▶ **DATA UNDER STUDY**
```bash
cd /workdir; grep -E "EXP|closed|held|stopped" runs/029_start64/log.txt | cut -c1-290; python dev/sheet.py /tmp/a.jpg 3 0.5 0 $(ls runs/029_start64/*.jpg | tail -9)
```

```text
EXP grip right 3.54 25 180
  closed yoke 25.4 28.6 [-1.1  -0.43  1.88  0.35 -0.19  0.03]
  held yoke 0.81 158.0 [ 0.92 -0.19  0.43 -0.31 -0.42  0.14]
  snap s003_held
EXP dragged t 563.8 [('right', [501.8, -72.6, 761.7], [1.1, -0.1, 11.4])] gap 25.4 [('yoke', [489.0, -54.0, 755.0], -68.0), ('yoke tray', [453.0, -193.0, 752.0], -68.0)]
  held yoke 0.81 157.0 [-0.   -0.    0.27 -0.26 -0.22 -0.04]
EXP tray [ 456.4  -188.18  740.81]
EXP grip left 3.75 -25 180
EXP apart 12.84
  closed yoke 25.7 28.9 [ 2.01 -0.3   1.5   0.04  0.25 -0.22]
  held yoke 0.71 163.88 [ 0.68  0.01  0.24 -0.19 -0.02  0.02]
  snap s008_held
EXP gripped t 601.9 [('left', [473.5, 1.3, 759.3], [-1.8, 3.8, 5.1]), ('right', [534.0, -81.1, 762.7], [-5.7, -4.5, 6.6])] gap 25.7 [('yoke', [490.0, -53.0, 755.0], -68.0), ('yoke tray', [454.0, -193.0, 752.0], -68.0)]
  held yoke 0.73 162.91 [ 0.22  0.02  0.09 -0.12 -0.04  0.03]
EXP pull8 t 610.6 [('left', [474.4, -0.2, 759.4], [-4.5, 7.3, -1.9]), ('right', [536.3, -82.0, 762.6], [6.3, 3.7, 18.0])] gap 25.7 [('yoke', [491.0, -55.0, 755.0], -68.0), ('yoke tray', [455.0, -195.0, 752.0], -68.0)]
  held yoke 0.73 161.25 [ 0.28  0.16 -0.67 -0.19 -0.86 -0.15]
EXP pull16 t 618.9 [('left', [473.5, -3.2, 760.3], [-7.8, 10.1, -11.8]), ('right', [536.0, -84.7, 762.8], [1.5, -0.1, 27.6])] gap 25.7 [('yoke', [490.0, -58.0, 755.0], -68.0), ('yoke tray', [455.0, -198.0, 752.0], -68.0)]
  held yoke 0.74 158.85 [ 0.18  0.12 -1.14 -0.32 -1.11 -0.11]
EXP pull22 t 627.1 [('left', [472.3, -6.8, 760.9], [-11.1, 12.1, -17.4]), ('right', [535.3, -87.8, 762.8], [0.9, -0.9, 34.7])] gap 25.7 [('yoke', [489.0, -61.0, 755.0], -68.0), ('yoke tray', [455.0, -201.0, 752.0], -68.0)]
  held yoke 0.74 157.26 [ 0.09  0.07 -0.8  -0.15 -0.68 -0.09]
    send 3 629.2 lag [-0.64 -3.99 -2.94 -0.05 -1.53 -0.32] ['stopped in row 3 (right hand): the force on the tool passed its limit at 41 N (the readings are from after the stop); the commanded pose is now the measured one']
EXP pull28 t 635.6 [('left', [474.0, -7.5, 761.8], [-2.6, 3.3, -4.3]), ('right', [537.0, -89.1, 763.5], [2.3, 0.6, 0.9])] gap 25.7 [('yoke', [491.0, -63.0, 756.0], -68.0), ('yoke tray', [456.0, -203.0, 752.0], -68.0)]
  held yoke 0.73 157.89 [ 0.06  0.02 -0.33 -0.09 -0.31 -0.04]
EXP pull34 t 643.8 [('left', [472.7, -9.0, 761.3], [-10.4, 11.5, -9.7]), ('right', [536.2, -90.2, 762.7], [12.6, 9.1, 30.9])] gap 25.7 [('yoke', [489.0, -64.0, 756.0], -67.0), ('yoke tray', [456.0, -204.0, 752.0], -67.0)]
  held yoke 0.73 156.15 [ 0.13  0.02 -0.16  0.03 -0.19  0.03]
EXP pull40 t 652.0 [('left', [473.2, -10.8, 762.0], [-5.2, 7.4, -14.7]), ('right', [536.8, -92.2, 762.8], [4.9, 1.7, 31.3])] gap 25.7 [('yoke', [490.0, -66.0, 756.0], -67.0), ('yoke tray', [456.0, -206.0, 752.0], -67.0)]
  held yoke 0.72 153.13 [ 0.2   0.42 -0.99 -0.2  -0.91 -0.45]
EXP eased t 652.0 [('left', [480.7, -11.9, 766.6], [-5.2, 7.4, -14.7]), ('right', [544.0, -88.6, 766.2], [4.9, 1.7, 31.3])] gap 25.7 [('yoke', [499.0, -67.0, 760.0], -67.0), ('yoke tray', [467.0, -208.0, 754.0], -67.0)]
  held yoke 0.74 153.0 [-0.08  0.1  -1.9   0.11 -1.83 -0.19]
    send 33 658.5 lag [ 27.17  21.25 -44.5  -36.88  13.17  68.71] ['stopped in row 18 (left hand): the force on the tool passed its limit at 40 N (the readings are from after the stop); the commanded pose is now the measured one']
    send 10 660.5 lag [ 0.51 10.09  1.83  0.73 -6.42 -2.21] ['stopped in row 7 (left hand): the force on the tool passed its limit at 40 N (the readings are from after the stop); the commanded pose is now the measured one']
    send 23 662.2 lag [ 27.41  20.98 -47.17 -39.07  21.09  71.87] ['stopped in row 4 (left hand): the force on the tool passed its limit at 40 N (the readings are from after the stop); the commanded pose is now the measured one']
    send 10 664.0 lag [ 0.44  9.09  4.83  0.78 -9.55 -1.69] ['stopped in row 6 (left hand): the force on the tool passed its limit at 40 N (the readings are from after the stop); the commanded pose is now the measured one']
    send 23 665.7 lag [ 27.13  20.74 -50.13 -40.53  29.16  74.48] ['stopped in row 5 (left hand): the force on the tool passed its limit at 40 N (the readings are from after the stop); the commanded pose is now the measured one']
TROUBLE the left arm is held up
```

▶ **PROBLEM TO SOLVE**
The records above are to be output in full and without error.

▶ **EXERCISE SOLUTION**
```bash
cd /workdir; grep -E "EXP|closed|held|stopped" runs/029_start64/log.txt | cut -c1-290; python dev/sheet.py /tmp/a.jpg 3 0.5 0 $(ls runs/029_start64/*.jpg | tail -9)
```

```text
EXP grip right 3.54 25 180
  closed yoke 25.4 28.6 [-1.1  -0.43  1.88  0.35 -0.19  0.03]
  held yoke 0.81 158.0 [ 0.92 -0.19  0.43 -0.31 -0.42  0.14]
  snap s003_held
EXP dragged t 563.8 [('right', [501.8, -72.6, 761.7], [1.1, -0.1, 11.4])] gap 25.4 [('yoke', [489.0, -54.0, 755.0], -68.0), ('yoke tray', [453.0, -193.0, 752.0], -68.0)]
  held yoke 0.81 157.0 [-0.   -0.    0.27 -0.26 -0.22 -0.04]
EXP tray [ 456.4  -188.18  740.81]
EXP grip left 3.75 -25 180
EXP apart 12.84
  closed yoke 25.7 28.9 [ 2.01 -0.3   1.5   0.04  0.25 -0.22]
  held yoke 0.71 163.88 [ 0.68  0.01  0.24 -0.19 -0.02  0.02]
  snap s008_held
EXP gripped t 601.9 [('left', [473.5, 1.3, 759.3], [-1.8, 3.8, 5.1]), ('right', [534.0, -81.1, 762.7], [-5.7, -4.5, 6.6])] gap 25.7 [('yoke', [490.0, -53.0, 755.0], -68.0), ('yoke tray', [454.0, -193.0, 752.0], -68.0)]
  held yoke 0.73 162.91 [ 0.22  0.02  0.09 -0.12 -0.04  0.03]
EXP pull8 t 610.6 [('left', [474.4, -0.2, 759.4], [-4.5, 7.3, -1.9]), ('right', [536.3, -82.0, 762.6], [6.3, 3.7, 18.0])] gap 25.7 [('yoke', [491.0, -55.0, 755.0], -68.0), ('yoke tray', [455.0, -195.0, 752.0], -68.0)]
  held yoke 0.73 161.25 [ 0.28  0.16 -0.67 -0.19 -0.86 -0.15]
EXP pull16 t 618.9 [('left', [473.5, -3.2, 760.3], [-7.8, 10.1, -11.8]), ('right', [536.0, -84.7, 762.8], [1.5, -0.1, 27.6])] gap 25.7 [('yoke', [490.0, -58.0, 755.0], -68.0), ('yoke tray', [455.0, -198.0, 752.0], -68.0)]
  held yoke 0.74 158.85 [ 0.18  0.12 -1.14 -0.32 -1.11 -0.11]
EXP pull22 t 627.1 [('left', [472.3, -6.8, 760.9], [-11.1, 12.1, -17.4]), ('right', [535.3, -87.8, 762.8], [0.9, -0.9, 34.7])] gap 25.7 [('yoke', [489.0, -61.0, 755.0], -68.0), ('yoke tray', [455.0, -201.0, 752.0], -68.0)]
  held yoke 0.74 157.26 [ 0.09  0.07 -0.8  -0.15 -0.68 -0.09]
    send 3 629.2 lag [-0.64 -3.99 -2.94 -0.05 -1.53 -0.32] ['stopped in row 3 (right hand): the force on the tool passed its limit at 41 N (the readings are from after the stop); the commanded pose is now the measured one']
EXP pull28 t 635.6 [('left', [474.0, -7.5, 761.8], [-2.6, 3.3, -4.3]), ('right', [537.0, -89.1, 763.5], [2.3, 0.6, 0.9])] gap 25.7 [('yoke', [491.0, -63.0, 756.0], -68.0), ('yoke tray', [456.0, -203.0, 752.0], -68.0)]
  held yoke 0.73 157.89 [ 0.06  0.02 -0.33 -0.09 -0.31 -0.04]
EXP pull34 t 643.8 [('left', [472.7, -9.0, 761.3], [-10.4, 11.5, -9.7]), ('right', [536.2, -90.2, 762.7], [12.6, 9.1, 30.9])] gap 25.7 [('yoke', [489.0, -64.0, 756.0], -67.0), ('yoke tray', [456.0, -204.0, 752.0], -67.0)]
  held yoke 0.73 156.15 [ 0.13  0.02 -0.16  0.03 -0.19  0.03]
EXP pull40 t 652.0 [('left', [473.2, -10.8, 762.0], [-5.2, 7.4, -14.7]), ('right', [536.8, -92.2, 762.8], [4.9, 1.7, 31.3])] gap 25.7 [('yoke', [490.0, -66.0, 756.0], -67.0), ('yoke tray', [456.0, -206.0, 752.0], -67.0)]
  held yoke 0.72 153.13 [ 0.2   0.42 -0.99 -0.2  -0.91 -0.45]
EXP eased t 652.0 [('left', [480.7, -11.9, 766.6], [-5.2, 7.4, -14.7]), ('right', [544.0, -88.6, 766.2], [4.9, 1.7, 31.3])] gap 25.7 [('yoke', [499.0, -67.0, 760.0], -67.0), ('yoke tray', [467.0, -208.0, 754.0], -67.0)]
  held yoke 0.74 153.0 [-0.08  0.1  -1.9   0.11 -1.83 -0.19]
    send 33 658.5 lag [ 27.17  21.25 -44.5  -36.88  13.17  68.71] ['stopped in row 18 (left hand): the force on the tool passed its limit at 40 N (the readings are from after the stop); the commanded pose is now the measured one']
    send 10 660.5 lag [ 0.51 10.09  1.83  0.73 -6.42 -2.21] ['stopped in row 7 (left hand): the force on the tool passed its limit at 40 N (the readings are from after the stop); the commanded pose is now the measured one']
    send 23 662.2 lag [ 27.41  20.98 -47.17 -39.07  21.09  71.87] ['stopped in row 4 (left hand): the force on the tool passed its limit at 40 N (the readings are from after the stop); the commanded pose is now the measured one']
    send 10 664.0 lag [ 0.44  9.09  4.83  0.78 -9.55 -1.69] ['stopped in row 6 (left hand): the force on the tool passed its limit at 40 N (the readings are from after the stop); the commanded pose is now the measured one']
    send 23 665.7 lag [ 27.13  20.74 -50.13 -40.53  29.16  74.48] ['stopped in row 5 (left hand): the force on the tool passed its limit at 40 N (the readings are from after the stop); the commanded pose is now the measured one']
TROUBLE the left arm is held up
```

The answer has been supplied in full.